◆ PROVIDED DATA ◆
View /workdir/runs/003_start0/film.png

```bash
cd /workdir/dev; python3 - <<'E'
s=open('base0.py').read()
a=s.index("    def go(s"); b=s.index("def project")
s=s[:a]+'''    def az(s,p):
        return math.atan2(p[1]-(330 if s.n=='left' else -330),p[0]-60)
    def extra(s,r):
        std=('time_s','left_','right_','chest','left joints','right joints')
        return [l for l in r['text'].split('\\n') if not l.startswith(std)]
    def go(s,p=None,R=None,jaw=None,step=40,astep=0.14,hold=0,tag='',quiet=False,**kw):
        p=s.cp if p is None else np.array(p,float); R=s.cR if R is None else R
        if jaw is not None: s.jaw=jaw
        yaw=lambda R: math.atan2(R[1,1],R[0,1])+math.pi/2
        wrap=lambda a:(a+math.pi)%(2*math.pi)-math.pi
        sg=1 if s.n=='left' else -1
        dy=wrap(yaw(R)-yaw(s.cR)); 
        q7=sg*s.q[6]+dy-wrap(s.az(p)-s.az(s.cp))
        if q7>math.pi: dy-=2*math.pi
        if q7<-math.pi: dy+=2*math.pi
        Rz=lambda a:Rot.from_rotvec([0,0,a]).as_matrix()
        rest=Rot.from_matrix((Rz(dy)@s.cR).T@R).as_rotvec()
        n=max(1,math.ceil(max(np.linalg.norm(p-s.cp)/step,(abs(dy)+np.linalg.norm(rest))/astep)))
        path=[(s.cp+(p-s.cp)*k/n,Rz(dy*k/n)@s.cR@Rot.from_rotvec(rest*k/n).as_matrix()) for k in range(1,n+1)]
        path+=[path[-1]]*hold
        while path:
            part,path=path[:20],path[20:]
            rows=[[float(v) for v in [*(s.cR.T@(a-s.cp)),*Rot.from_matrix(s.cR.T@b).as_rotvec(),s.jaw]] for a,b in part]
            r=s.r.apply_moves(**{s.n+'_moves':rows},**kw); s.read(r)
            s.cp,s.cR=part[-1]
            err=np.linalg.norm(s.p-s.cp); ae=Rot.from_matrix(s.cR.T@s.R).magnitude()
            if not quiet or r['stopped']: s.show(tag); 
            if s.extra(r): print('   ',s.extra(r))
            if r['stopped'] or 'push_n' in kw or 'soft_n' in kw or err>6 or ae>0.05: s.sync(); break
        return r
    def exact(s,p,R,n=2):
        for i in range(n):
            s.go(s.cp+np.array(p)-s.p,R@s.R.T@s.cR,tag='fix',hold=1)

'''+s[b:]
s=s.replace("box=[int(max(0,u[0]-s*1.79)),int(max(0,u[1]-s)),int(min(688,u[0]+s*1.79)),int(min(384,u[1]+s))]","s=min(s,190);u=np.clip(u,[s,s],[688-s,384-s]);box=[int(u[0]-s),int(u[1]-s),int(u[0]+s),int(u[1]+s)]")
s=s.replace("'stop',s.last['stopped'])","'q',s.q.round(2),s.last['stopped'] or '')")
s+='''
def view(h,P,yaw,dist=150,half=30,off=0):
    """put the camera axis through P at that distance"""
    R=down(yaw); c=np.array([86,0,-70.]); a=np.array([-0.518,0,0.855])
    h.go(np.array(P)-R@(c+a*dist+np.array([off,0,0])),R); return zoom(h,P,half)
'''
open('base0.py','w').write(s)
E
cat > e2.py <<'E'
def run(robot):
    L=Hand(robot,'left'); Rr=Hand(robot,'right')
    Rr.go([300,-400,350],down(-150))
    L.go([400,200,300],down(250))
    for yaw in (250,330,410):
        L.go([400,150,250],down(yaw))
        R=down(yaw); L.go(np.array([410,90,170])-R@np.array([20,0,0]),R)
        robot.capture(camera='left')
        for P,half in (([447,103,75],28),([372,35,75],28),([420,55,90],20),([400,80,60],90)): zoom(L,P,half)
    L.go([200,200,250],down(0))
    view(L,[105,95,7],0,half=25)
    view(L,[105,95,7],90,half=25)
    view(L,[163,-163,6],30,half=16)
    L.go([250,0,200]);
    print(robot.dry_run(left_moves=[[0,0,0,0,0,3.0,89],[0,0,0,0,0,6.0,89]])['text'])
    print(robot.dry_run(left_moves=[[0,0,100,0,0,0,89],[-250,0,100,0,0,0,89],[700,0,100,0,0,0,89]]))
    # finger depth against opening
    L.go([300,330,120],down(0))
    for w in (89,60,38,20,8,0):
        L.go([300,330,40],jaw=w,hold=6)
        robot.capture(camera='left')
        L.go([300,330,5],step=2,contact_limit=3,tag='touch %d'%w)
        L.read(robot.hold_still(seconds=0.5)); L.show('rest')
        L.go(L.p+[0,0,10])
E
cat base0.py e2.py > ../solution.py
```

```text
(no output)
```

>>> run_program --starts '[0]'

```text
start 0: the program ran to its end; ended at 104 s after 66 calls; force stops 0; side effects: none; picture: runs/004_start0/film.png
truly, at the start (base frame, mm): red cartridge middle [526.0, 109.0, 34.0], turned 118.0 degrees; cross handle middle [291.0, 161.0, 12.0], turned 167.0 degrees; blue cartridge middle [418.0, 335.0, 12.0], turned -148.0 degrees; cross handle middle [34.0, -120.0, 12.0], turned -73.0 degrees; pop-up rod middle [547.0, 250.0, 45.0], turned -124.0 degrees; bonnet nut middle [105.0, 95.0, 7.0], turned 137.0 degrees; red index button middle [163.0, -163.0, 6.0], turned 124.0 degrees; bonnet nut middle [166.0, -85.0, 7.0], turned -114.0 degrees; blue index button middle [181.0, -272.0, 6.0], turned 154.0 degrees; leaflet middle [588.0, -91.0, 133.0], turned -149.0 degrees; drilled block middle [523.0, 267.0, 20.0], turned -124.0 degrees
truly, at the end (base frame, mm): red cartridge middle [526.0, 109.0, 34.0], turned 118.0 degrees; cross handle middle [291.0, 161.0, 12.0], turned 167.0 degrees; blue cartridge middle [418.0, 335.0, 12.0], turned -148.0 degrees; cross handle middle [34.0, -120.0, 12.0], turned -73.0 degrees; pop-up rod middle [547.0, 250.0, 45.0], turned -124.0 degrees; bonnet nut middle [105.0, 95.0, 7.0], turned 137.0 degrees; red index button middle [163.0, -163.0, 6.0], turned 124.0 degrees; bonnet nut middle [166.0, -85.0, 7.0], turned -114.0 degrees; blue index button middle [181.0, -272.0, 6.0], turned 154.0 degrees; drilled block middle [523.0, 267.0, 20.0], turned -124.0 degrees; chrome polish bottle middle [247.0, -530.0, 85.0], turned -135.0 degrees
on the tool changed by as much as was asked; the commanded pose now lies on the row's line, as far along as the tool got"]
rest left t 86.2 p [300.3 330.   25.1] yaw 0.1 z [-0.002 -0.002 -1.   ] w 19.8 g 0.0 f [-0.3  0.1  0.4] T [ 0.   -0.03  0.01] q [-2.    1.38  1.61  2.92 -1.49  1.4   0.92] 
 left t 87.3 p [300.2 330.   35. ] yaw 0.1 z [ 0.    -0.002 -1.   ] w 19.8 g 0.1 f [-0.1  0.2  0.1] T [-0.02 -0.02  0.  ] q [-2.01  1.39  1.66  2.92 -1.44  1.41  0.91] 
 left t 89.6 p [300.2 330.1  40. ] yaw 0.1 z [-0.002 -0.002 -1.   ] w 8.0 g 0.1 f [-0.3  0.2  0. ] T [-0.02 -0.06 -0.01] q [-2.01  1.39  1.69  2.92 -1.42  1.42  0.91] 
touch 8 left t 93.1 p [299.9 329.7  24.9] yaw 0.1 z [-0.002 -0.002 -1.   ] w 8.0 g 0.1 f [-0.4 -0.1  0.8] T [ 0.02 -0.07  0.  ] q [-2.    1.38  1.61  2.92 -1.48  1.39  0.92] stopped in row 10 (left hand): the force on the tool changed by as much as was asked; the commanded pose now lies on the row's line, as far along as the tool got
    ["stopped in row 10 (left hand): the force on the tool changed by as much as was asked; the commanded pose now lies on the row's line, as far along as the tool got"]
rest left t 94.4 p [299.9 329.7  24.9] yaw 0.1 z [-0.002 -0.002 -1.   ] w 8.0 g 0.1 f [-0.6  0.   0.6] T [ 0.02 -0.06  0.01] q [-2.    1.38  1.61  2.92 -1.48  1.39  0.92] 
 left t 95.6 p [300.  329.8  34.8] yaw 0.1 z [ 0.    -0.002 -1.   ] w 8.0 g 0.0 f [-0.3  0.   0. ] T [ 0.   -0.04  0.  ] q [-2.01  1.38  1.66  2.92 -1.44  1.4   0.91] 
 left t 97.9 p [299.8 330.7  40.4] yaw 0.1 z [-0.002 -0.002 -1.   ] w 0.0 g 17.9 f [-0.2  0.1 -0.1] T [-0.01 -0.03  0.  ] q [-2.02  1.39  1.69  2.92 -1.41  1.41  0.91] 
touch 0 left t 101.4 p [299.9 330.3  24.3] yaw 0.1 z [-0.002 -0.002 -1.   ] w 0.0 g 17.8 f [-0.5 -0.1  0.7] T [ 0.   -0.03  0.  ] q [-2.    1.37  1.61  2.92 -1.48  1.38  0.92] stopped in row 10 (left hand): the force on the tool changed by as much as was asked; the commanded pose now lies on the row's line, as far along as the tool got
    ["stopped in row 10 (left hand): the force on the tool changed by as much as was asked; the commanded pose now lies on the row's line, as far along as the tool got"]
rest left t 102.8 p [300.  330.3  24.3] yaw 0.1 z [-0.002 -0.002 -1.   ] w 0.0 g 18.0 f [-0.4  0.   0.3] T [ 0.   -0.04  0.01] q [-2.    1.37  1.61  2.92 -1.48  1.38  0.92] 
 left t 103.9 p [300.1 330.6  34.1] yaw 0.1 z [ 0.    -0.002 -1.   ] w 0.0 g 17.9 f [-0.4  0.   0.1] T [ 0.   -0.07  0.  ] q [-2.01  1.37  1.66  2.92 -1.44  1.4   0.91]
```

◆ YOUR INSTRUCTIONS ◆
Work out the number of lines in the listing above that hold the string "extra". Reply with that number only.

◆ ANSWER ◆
2